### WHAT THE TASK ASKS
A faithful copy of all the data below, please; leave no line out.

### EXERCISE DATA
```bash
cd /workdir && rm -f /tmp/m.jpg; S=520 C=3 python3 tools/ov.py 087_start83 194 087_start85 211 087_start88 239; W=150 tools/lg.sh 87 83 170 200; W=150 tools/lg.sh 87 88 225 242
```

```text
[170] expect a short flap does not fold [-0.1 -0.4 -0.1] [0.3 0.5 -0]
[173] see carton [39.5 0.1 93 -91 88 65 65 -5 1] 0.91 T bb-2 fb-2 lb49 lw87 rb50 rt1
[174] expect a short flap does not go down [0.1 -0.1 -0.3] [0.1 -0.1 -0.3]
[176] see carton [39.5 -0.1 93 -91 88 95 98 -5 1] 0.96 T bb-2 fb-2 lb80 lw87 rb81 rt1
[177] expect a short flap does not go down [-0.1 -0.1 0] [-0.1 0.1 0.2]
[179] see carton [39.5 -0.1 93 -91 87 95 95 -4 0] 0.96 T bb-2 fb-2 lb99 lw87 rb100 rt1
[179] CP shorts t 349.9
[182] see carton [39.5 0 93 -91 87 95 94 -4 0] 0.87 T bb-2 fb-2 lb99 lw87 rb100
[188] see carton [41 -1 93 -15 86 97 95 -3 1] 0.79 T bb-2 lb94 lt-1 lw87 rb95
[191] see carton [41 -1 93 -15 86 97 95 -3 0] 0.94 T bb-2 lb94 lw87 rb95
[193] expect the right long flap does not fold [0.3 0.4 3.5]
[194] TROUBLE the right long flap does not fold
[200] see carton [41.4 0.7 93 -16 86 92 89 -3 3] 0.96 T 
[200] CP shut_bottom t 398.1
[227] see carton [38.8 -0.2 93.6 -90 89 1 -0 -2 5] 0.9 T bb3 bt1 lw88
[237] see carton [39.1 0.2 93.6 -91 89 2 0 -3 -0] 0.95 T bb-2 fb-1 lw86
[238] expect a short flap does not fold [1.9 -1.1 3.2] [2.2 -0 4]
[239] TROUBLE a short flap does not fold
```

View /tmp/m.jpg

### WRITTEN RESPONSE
```bash
cd /workdir && rm -f /tmp/m.jpg; S=520 C=3 python3 tools/ov.py 087_start83 194 087_start85 211 087_start88 239; W=150 tools/lg.sh 87 83 170 200; W=150 tools/lg.sh 87 88 225 242
```

```text
[170] expect a short flap does not fold [-0.1 -0.4 -0.1] [0.3 0.5 -0]
[173] see carton [39.5 0.1 93 -91 88 65 65 -5 1] 0.91 T bb-2 fb-2 lb49 lw87 rb50 rt1
[174] expect a short flap does not go down [0.1 -0.1 -0.3] [0.1 -0.1 -0.3]
[176] see carton [39.5 -0.1 93 -91 88 95 98 -5 1] 0.96 T bb-2 fb-2 lb80 lw87 rb81 rt1
[177] expect a short flap does not go down [-0.1 -0.1 0] [-0.1 0.1 0.2]
[179] see carton [39.5 -0.1 93 -91 87 95 95 -4 0] 0.96 T bb-2 fb-2 lb99 lw87 rb100 rt1
[179] CP shorts t 349.9
[182] see carton [39.5 0 93 -91 87 95 94 -4 0] 0.87 T bb-2 fb-2 lb99 lw87 rb100
[188] see carton [41 -1 93 -15 86 97 95 -3 1] 0.79 T bb-2 lb94 lt-1 lw87 rb95
[191] see carton [41 -1 93 -15 86 97 95 -3 0] 0.94 T bb-2 lb94 lw87 rb95
[193] expect the right long flap does not fold [0.3 0.4 3.5]
[194] TROUBLE the right long flap does not fold
[200] see carton [41.4 0.7 93 -16 86 92 89 -3 3] 0.96 T 
[200] CP shut_bottom t 398.1
[227] see carton [38.8 -0.2 93.6 -90 89 1 -0 -2 5] 0.9 T bb3 bt1 lw88
[237] see carton [39.1 0.2 93.6 -91 89 2 0 -3 -0] 0.95 T bb-2 fb-1 lw86
[238] expect a short flap does not fold [1.9 -1.1 3.2] [2.2 -0 4]
[239] TROUBLE a short flap does not fold
```

View /tmp/m.jpg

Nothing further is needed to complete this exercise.